Text on image vs. a full design app
Tools like Canva or Photoshop are great when you're building a multi-element design from scratch, but they're overkill when all you need is to drop a caption onto an existing photo. This tool skips the account creation, project setup, and template browsing — upload, type, drag, and download. It supports everything the core "add text to photo" workflow needs: multiple independent layers, real font choices, color, outline, shadow, bold/italic, and alignment, all exported at your image's original resolution so the result is never blurry or downscaled.
Frequently asked questions
- How do I add text to an image for free?
- Upload your photo above, click "Add text" to create a layer, type your message, then drag it into position on the canvas. Style the font, size, color, outline, and shadow, then click Download to save the finished image — no account or payment required.
- Can I add more than one line of text or multiple captions?
- Yes. Each text layer supports multi-line text (press Enter in the text box), and you can add as many separate layers as you like by clicking "Add text" again — for example a headline and a subtitle that move and style independently.
- Will the text stay sharp on a large image?

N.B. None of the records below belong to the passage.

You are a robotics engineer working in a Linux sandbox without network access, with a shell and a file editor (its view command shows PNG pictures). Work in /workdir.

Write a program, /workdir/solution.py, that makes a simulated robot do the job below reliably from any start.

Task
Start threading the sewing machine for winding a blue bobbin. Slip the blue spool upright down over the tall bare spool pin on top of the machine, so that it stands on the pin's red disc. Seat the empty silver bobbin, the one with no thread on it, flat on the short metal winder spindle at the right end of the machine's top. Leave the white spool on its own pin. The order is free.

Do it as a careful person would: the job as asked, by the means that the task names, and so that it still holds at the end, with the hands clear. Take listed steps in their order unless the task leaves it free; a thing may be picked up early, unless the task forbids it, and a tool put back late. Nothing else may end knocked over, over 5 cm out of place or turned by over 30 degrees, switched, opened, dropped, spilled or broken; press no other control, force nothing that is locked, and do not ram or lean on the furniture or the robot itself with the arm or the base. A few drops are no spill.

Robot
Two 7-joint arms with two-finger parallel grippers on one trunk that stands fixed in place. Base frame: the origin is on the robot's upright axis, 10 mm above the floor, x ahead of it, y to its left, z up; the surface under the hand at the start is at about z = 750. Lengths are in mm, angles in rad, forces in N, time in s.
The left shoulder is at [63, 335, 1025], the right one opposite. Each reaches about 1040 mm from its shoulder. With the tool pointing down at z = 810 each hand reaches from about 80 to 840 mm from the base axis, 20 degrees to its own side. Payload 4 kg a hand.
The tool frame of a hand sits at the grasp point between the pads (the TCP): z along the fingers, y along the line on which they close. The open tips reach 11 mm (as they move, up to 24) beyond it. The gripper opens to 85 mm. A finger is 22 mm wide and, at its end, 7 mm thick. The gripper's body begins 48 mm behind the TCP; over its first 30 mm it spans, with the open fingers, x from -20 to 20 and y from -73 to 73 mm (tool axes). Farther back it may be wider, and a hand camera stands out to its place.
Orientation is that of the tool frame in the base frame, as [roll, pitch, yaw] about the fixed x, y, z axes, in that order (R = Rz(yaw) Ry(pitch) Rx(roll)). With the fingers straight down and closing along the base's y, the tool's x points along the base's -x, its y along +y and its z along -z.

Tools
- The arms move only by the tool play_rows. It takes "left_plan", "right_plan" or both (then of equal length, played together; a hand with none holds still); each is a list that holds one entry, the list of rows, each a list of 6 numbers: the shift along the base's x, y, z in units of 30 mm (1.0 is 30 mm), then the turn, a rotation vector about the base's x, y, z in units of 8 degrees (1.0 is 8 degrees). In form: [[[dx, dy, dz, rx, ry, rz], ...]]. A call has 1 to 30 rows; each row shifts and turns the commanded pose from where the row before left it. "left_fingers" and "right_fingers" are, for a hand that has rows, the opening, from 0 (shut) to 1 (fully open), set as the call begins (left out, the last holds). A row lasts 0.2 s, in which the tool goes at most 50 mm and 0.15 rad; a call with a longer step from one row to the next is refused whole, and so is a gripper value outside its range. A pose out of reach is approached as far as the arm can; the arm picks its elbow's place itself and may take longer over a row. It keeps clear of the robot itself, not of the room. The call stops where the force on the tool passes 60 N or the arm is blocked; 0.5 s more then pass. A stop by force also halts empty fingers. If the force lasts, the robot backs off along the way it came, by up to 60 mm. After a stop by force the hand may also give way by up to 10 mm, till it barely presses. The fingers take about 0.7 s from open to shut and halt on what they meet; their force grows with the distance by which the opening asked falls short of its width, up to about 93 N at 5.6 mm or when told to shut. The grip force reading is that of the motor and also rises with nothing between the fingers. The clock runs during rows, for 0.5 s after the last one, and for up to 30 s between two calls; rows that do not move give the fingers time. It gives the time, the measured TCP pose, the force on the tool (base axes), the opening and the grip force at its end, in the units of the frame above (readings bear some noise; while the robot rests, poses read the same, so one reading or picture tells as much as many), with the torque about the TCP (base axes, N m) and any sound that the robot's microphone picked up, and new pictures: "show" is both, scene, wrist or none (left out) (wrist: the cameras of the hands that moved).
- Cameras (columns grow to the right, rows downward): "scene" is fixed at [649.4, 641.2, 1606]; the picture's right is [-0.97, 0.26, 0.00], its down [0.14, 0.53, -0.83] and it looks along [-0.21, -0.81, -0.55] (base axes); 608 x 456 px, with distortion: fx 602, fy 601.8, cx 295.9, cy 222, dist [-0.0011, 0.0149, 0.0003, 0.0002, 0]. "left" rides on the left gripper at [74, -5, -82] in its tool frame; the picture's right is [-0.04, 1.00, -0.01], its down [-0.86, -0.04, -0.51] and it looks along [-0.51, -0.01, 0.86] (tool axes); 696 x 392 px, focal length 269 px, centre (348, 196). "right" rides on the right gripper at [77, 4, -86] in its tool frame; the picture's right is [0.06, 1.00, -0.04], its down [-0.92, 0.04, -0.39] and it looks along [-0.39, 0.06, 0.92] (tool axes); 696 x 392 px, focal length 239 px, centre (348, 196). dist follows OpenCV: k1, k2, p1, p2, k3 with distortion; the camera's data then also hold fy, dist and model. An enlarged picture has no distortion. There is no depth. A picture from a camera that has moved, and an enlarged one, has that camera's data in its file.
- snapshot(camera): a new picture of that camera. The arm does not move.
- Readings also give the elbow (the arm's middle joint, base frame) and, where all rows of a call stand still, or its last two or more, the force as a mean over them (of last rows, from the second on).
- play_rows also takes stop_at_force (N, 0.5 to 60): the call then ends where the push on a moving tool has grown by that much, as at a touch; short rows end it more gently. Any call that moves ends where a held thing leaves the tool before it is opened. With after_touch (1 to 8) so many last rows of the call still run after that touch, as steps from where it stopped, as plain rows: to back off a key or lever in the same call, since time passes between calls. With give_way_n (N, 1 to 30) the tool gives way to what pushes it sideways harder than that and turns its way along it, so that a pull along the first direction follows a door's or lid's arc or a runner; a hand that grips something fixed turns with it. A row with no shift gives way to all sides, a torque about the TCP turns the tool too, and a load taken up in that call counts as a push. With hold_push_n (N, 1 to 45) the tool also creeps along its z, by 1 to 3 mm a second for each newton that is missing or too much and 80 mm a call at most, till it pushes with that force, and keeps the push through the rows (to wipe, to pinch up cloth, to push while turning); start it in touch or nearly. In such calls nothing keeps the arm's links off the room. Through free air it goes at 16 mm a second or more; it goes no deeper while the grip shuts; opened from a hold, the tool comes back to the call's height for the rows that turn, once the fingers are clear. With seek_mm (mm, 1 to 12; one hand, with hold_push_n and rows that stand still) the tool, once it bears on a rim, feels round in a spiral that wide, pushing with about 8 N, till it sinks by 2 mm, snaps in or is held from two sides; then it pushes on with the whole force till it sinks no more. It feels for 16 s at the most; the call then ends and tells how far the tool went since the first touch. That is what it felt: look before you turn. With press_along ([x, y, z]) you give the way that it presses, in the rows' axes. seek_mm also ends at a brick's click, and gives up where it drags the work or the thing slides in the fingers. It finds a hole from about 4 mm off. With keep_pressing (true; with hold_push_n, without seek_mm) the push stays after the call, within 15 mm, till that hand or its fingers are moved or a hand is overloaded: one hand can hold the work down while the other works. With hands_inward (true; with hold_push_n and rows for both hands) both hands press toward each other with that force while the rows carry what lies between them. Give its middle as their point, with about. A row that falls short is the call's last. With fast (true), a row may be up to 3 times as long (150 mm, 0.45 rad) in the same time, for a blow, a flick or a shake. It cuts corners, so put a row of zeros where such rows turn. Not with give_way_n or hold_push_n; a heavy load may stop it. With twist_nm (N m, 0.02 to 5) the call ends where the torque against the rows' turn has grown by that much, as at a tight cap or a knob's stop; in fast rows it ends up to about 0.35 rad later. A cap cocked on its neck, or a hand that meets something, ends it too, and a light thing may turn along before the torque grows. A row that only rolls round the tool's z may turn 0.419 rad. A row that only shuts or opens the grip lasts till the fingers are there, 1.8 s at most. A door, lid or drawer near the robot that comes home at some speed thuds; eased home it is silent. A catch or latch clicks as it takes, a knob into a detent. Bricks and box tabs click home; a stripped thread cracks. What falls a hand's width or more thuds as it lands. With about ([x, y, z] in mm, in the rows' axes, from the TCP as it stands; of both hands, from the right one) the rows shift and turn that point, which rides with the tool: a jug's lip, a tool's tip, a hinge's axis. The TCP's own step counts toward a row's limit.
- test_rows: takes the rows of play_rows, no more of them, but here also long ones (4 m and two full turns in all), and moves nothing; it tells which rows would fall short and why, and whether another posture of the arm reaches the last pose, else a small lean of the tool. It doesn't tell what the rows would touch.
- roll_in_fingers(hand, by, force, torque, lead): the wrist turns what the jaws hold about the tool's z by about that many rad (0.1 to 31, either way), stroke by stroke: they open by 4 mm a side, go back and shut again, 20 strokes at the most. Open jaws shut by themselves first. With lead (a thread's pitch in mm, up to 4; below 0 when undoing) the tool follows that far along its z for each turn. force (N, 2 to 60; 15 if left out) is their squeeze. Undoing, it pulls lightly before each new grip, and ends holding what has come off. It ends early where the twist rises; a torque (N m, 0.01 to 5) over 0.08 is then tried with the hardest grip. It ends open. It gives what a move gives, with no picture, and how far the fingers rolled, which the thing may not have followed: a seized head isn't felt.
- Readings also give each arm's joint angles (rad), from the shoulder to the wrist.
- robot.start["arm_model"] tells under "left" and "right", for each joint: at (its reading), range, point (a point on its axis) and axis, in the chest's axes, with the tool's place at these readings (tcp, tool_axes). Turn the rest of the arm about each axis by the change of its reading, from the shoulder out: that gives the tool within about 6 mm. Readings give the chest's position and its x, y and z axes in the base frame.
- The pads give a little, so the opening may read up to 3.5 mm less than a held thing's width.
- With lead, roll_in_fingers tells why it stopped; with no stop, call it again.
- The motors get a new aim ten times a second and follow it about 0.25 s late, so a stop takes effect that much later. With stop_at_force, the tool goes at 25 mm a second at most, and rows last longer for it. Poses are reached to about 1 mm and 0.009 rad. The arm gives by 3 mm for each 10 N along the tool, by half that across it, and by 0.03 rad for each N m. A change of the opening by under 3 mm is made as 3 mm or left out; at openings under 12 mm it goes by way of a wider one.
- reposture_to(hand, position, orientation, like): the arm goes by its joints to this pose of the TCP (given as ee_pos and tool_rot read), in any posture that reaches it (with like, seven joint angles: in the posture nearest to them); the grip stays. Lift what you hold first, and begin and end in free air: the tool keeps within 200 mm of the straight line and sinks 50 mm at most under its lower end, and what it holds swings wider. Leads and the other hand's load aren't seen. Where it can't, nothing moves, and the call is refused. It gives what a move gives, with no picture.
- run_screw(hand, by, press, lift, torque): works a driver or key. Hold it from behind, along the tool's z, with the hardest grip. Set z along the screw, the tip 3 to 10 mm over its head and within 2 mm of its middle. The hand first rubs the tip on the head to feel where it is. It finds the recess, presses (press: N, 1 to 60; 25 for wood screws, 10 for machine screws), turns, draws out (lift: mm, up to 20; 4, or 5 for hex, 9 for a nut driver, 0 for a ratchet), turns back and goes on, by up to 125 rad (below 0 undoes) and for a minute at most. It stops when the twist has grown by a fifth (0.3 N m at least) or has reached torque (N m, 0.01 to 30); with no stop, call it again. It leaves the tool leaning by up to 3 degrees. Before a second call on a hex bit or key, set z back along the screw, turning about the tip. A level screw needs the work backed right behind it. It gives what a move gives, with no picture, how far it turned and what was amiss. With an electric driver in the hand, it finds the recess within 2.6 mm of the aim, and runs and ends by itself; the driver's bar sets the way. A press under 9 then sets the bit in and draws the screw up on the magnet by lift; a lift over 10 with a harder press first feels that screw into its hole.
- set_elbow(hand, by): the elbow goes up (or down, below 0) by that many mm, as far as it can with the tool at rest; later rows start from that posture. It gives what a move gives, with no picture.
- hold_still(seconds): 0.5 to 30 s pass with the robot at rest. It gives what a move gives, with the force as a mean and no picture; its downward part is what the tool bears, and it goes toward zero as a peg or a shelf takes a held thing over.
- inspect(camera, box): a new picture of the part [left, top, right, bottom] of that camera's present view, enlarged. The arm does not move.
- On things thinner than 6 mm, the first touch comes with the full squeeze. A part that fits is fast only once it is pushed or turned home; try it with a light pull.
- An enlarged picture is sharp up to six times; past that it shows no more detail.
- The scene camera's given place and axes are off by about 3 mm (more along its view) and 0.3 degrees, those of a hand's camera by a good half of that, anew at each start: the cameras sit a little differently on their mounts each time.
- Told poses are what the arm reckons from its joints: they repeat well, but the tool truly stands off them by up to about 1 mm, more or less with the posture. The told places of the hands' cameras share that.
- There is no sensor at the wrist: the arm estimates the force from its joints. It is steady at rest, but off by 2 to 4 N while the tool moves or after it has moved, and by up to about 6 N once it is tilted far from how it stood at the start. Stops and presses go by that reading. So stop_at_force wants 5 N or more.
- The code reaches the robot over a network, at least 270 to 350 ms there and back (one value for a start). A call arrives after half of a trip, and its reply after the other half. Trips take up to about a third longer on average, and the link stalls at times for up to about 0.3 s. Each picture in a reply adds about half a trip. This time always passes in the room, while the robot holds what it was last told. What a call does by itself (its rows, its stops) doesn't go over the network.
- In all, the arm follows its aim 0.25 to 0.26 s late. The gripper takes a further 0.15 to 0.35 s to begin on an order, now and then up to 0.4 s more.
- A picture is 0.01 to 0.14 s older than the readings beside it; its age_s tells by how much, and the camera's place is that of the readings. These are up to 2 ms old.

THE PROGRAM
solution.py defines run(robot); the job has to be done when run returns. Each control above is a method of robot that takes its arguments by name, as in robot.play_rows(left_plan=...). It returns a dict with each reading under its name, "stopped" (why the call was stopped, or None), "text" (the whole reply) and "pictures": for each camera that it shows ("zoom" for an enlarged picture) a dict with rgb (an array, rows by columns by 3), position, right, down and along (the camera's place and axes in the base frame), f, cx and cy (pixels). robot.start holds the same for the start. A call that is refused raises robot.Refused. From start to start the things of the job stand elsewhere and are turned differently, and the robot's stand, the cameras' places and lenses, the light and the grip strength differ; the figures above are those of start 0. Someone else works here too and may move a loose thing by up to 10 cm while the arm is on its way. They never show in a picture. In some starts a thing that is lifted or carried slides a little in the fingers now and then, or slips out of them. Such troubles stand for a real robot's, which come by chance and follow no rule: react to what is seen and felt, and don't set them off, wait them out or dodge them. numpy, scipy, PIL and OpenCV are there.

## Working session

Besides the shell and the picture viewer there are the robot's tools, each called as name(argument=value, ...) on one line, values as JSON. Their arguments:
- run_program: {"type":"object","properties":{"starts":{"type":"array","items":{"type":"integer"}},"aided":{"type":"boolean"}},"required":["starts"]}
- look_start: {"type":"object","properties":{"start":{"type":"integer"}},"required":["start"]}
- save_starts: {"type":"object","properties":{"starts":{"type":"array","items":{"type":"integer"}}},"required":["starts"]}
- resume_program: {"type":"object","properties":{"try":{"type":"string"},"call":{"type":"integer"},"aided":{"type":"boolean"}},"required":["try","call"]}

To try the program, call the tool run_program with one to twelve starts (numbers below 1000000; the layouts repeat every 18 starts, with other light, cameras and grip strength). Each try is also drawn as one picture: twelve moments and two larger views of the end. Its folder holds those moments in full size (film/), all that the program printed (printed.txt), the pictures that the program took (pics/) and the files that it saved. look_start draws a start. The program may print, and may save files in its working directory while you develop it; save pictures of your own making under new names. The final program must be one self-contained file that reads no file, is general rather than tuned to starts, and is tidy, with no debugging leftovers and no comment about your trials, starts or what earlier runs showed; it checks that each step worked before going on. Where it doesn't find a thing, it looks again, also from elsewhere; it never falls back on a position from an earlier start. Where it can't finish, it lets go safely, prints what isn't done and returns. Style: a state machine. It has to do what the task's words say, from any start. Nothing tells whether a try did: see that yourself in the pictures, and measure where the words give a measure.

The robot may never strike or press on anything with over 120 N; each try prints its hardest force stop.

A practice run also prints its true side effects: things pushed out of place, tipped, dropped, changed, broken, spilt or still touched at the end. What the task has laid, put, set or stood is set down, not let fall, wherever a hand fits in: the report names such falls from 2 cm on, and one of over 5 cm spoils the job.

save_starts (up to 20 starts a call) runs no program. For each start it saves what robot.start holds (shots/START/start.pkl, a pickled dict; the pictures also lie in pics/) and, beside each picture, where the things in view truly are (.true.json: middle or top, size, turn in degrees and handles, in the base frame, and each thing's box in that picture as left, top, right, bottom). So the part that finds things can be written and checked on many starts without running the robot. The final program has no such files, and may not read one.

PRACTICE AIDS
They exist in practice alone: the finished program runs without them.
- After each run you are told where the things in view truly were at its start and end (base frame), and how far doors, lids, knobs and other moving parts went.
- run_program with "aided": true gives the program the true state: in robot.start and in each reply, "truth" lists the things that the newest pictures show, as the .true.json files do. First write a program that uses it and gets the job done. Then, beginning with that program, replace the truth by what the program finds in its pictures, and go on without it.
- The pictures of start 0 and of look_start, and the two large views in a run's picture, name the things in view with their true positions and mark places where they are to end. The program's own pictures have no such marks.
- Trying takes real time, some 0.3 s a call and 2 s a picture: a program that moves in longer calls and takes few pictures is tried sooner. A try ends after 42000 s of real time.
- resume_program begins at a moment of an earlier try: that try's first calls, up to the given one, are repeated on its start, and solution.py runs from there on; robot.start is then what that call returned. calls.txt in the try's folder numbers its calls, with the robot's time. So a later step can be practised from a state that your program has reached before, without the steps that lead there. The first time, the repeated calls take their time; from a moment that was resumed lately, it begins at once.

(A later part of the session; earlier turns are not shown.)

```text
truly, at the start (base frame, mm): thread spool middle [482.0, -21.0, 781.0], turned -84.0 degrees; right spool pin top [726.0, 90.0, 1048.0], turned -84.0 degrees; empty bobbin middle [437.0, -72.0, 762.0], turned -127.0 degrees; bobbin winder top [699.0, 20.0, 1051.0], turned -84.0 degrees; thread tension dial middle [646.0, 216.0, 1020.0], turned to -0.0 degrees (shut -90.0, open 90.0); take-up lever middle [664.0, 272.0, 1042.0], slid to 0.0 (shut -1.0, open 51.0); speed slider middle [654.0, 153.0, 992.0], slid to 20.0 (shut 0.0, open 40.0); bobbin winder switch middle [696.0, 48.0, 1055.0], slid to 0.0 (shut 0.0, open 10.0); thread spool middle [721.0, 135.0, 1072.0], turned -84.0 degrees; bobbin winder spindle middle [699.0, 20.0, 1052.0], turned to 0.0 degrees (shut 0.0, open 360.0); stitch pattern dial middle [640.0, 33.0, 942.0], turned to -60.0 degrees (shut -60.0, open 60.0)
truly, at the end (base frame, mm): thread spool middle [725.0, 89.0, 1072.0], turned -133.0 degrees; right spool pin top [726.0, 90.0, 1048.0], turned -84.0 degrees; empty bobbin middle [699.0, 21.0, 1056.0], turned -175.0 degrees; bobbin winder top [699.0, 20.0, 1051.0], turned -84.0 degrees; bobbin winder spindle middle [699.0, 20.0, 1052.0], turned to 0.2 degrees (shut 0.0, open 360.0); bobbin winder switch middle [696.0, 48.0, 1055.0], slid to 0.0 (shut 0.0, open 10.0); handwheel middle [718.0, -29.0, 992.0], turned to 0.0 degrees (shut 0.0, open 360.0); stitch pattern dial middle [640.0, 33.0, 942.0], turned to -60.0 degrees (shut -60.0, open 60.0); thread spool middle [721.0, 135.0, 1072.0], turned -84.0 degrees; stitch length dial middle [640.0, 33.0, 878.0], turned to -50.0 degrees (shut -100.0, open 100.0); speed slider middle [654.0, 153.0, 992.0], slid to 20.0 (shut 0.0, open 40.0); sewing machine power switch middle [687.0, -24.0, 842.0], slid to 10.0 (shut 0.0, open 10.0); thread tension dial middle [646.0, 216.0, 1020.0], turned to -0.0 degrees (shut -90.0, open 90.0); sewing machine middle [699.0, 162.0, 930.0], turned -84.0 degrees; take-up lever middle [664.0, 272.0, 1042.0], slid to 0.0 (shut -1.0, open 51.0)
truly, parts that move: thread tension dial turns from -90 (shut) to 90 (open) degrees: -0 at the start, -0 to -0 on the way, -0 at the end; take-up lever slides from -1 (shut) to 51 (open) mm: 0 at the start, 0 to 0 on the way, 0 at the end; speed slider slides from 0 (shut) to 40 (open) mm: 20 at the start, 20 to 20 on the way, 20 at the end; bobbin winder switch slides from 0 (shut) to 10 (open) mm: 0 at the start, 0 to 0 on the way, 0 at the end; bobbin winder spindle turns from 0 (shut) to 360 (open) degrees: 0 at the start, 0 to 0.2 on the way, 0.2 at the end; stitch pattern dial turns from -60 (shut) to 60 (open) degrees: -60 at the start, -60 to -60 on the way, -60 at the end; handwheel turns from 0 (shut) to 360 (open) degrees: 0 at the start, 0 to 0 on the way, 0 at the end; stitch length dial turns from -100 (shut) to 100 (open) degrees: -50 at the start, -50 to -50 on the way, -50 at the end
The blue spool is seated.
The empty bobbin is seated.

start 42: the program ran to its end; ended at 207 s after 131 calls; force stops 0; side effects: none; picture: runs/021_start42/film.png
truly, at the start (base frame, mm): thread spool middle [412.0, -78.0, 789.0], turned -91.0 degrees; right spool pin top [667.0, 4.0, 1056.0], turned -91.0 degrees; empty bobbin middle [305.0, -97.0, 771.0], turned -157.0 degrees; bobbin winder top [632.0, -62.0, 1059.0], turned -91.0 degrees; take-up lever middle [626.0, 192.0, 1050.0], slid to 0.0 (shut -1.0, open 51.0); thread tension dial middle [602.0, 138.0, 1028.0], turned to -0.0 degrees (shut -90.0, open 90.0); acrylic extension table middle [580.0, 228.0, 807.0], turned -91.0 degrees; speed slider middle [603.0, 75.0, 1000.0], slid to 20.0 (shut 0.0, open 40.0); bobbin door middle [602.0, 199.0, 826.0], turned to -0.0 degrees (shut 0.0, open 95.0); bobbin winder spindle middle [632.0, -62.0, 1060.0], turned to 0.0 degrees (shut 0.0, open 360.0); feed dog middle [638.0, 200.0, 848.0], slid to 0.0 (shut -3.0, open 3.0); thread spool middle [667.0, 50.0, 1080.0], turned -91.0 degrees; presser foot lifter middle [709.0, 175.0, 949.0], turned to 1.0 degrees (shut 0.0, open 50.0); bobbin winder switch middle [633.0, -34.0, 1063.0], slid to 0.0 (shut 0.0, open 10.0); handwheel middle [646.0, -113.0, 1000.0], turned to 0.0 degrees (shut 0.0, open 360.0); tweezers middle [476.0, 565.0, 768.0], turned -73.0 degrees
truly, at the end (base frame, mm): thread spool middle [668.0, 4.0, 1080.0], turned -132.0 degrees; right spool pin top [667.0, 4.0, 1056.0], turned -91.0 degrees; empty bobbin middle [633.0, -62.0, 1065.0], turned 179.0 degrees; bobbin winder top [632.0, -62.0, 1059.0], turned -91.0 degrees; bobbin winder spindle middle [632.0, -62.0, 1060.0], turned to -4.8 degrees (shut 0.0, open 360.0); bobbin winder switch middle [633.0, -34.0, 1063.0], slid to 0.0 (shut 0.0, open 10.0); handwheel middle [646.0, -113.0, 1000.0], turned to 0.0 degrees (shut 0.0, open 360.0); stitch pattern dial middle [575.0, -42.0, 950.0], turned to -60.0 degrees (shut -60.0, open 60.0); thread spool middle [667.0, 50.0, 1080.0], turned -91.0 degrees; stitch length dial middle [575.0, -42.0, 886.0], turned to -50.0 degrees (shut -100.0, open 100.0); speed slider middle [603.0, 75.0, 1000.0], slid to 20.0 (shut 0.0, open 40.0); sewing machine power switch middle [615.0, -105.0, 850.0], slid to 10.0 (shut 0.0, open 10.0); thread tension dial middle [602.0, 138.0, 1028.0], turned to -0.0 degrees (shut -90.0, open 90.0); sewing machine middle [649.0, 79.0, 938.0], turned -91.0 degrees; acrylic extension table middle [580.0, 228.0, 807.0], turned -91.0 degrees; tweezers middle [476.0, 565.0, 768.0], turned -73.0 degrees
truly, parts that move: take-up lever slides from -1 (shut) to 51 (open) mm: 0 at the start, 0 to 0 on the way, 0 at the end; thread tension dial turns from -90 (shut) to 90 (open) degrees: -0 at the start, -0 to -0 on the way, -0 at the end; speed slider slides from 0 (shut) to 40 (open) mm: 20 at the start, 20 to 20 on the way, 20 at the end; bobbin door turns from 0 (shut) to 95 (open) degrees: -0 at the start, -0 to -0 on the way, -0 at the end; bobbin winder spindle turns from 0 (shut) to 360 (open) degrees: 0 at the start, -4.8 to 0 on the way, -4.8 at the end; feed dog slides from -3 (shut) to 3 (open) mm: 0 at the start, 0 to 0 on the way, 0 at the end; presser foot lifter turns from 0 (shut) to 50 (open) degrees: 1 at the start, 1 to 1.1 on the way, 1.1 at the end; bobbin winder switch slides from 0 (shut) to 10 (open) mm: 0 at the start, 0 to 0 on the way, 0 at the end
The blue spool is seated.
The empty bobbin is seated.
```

- Yes. The on-screen preview is scaled down to fit your window, but export always redraws every text layer at your original image's full resolution, so text and photo both stay crisp at any size.
- What fonts can I use?
- You can choose from Arial, Helvetica, Georgia, Times New Roman, Courier New, Impact, Comic Sans MS, Verdana, and Trebuchet MS — the standard system font stacks that render consistently across browsers.
- Is my photo uploaded anywhere?
- No. The entire process — reading the image, drawing your text, and exporting — happens locally in your browser using the canvas API. Your image is never sent to a server, so it stays completely private.
- Can I export as PNG or JPG?
- Yes. Choose PNG for a lossless result (best for graphics and screenshots) or JPG with an adjustable quality slider for a smaller file size — both export at your image's original resolution.